There was a time when Mum and Dad used to go there with Lucy’s parents. It’s funny that our parents were friends but we never were. Not even something like that brought us together. We were completely different people. Always will be. I bet she’d know what a ‘merrywidow’ is. She probably has one in black. Or maybe in red.

‘Not going with the McNeils?’

‘Oh no. We haven’t seen them in a while. I think it’s been about a year.’

‘Really?’

‘I did reach out a few times to invite them, but Julia never got back to me. I don’t even see her in town much anymore.’

‘Oh, weird.’ My fingers slowly reach for the laptop screen and I start to lower it half an inch at a time.

She stands at the door, still rubbing her hands. How can they not be dry by now?

‘What are you up to, honey?’

A crisp silence hangs heavy in the hair. My palms start to get clammy. I feel like I might throw up on my MacBook at any second. ‘Hmm?’

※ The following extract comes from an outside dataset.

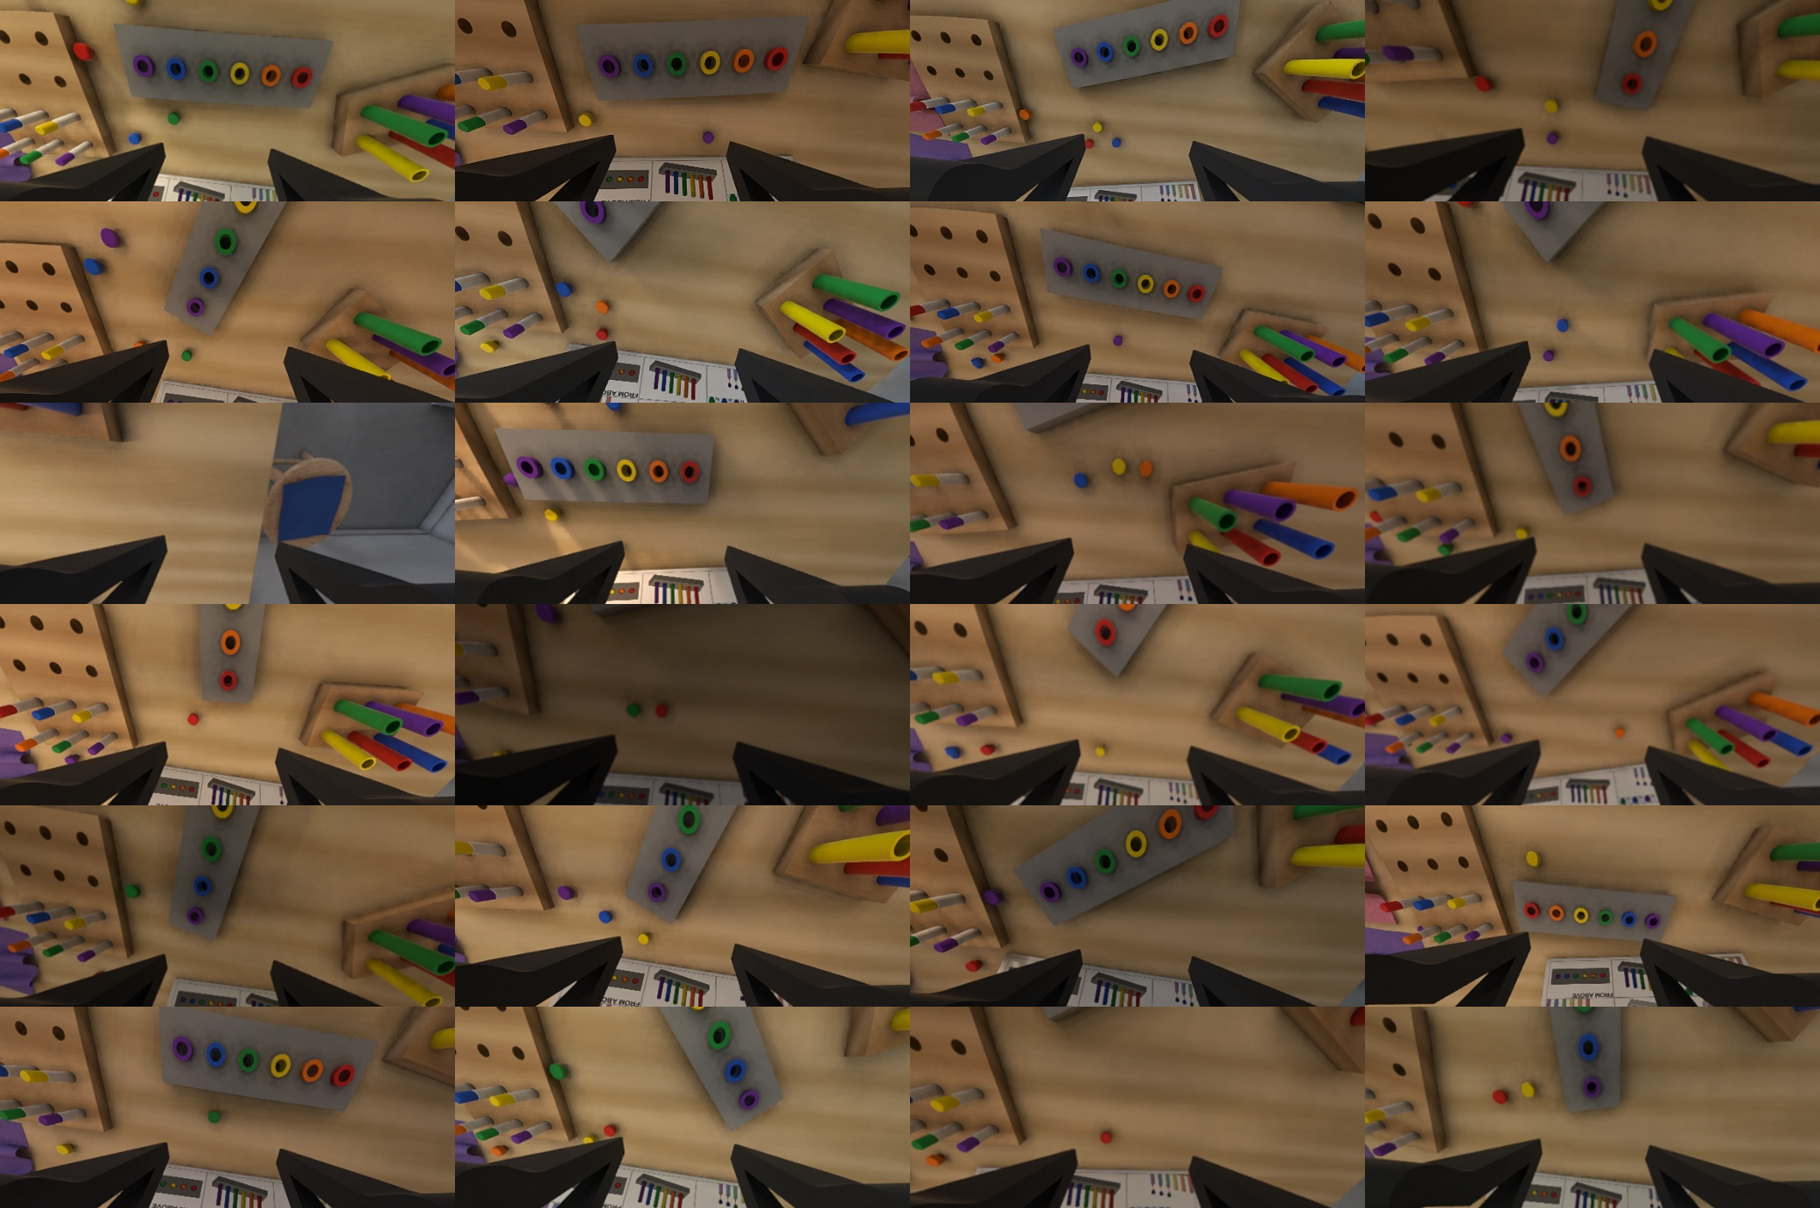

‘Honey?’ she asks again, her eyes burning through to the back of my skull.

I can’t lie. I never could. I tried once or twice, but it was like she knew, like she could smell the deceit and dishonesty on my skin like cheap perfume.

‘Um…a biology project,’ I croak out, my voice a little too high at the end.

‘What on?’

Oh. She wants details.

Think of something.

Think of something.

‘Human anatomy,’ I finally say, nodding my head.

‘Oh, well I’m afraid I can’t help you there. I never did know much about the human body.’ Then she turns and leaves, closing the bedroom door tight behind her.